I see so many people spend $300-500 in adding an extra battery (large AGM or lithium battery + battery isolator + charger) and for basically the same price you can just buy an aftermarket alternator that will actually CREATE the power you want instead of just adding a band aid to it
While most of this is true, I've run my 2000 watt, and my 12000 watt system with the vehicle off for a full song or two when I show people when I dont want to stink up the garage with exhaust. The little system is just a yellow top and the big one has 4 xs power Batts.
Sure you'll get louder with those couple extra volts but you can't usually hear a difference.

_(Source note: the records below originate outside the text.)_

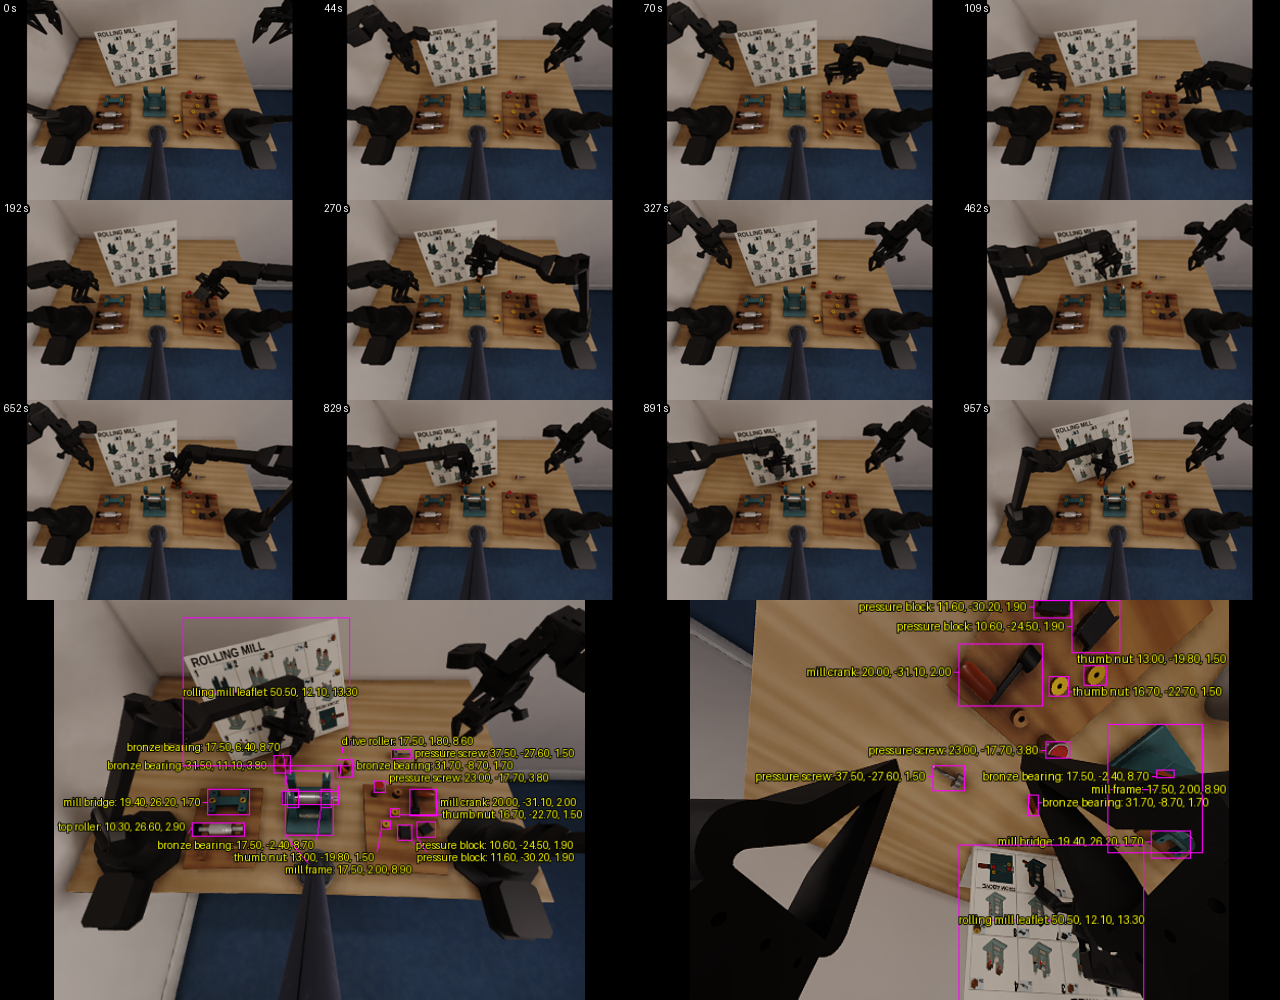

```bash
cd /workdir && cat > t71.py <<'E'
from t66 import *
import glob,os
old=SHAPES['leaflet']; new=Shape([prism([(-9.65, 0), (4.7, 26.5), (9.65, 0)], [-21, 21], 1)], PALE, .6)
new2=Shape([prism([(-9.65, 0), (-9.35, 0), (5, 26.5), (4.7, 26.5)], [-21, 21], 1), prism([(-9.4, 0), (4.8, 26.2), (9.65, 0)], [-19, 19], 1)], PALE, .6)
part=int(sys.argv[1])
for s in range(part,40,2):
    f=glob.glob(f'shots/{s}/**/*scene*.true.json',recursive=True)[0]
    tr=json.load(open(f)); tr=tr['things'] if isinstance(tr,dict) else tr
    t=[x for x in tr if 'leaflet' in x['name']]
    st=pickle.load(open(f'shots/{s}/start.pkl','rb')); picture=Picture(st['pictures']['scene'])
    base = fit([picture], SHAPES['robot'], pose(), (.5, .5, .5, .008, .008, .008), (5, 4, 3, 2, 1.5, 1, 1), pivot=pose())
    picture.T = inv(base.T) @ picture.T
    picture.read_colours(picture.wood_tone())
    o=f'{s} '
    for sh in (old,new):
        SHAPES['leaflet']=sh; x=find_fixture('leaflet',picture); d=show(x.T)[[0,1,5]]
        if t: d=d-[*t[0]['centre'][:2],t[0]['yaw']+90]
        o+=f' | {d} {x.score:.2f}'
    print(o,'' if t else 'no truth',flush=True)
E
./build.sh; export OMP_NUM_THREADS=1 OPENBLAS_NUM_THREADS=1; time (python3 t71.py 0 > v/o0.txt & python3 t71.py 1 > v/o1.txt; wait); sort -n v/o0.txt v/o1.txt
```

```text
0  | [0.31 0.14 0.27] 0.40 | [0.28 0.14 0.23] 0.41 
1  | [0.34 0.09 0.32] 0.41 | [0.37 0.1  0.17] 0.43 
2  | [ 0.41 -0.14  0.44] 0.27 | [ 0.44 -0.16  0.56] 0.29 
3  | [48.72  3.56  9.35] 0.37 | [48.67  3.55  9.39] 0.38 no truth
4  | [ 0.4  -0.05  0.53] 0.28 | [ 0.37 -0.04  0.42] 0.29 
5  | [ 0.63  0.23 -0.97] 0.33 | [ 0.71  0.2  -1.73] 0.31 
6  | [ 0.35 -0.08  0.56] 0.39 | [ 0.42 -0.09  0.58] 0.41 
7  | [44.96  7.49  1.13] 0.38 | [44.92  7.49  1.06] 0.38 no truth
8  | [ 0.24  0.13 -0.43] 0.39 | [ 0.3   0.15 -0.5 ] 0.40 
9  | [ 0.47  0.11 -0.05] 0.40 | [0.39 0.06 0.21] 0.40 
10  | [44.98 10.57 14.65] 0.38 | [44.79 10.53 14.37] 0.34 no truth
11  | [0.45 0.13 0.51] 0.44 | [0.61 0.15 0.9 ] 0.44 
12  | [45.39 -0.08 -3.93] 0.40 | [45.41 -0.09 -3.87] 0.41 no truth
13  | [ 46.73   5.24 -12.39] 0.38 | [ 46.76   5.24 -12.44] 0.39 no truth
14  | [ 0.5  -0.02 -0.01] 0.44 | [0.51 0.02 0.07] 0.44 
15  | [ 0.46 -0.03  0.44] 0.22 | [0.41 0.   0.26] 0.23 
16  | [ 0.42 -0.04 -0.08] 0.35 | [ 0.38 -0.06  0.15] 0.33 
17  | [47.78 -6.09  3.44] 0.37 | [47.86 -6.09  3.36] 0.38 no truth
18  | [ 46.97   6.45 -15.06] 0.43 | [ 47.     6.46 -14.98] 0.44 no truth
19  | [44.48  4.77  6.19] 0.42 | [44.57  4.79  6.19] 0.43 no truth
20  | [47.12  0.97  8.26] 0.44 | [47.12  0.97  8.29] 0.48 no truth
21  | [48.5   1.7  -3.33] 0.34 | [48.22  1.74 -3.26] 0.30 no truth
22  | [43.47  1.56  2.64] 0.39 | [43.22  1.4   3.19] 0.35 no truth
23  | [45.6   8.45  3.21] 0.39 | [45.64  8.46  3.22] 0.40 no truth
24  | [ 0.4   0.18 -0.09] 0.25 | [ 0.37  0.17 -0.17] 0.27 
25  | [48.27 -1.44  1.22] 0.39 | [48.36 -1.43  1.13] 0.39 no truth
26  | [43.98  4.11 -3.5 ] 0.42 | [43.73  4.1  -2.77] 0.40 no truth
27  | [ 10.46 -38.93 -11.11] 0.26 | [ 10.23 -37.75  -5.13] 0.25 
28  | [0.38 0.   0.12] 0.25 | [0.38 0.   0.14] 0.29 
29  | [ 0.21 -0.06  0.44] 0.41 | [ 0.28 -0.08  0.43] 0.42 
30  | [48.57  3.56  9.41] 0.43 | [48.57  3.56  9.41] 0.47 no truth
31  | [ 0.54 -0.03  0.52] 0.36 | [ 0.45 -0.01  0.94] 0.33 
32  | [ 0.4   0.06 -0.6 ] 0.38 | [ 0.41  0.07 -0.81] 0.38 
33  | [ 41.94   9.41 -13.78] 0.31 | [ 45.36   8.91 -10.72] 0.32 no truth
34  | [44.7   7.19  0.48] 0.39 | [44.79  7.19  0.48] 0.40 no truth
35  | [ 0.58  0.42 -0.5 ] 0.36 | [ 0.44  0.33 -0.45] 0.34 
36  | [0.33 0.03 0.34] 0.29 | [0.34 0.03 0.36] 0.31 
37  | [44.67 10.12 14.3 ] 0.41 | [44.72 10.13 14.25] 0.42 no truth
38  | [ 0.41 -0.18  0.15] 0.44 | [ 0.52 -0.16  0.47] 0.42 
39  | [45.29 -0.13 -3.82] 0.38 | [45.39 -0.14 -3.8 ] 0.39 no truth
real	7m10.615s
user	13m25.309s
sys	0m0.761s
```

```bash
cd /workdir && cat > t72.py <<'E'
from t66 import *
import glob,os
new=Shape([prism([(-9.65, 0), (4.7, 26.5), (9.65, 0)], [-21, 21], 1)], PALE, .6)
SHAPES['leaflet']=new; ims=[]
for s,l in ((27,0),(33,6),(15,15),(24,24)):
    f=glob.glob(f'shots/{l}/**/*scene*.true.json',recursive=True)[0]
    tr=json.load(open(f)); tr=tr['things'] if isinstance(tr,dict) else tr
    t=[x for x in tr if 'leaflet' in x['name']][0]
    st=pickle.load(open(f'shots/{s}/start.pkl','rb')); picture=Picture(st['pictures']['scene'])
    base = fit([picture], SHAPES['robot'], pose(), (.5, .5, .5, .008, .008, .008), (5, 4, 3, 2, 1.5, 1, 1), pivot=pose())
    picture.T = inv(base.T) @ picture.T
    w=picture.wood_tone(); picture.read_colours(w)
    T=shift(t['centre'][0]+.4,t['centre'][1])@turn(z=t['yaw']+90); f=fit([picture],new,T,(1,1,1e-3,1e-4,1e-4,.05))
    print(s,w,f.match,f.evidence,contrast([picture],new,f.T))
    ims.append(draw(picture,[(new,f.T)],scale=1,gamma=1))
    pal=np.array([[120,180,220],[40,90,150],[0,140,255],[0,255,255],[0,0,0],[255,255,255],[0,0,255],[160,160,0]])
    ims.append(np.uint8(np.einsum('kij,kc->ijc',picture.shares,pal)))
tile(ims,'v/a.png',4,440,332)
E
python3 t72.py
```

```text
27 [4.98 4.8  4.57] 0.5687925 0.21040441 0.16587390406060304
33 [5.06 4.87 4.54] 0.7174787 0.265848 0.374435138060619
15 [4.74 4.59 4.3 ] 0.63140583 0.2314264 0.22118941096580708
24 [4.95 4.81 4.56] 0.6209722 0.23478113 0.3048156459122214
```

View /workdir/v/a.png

Don't some people compete with vehicle off and then charge between runs?
No there's a huge difference. I remember years ago swapping my 750 watt soundqubed korean amp (nothing fancy, think the fuse rating was only like 75 or 80 amps) between 3 different cars, all of which similiar stock alts to the topic creators (Chevy Cruze, Honda Accord, Nissan Altima) and every single one of them saw rapid voltage drop. The Altima even had a Northstar AGM battery under the hood as well.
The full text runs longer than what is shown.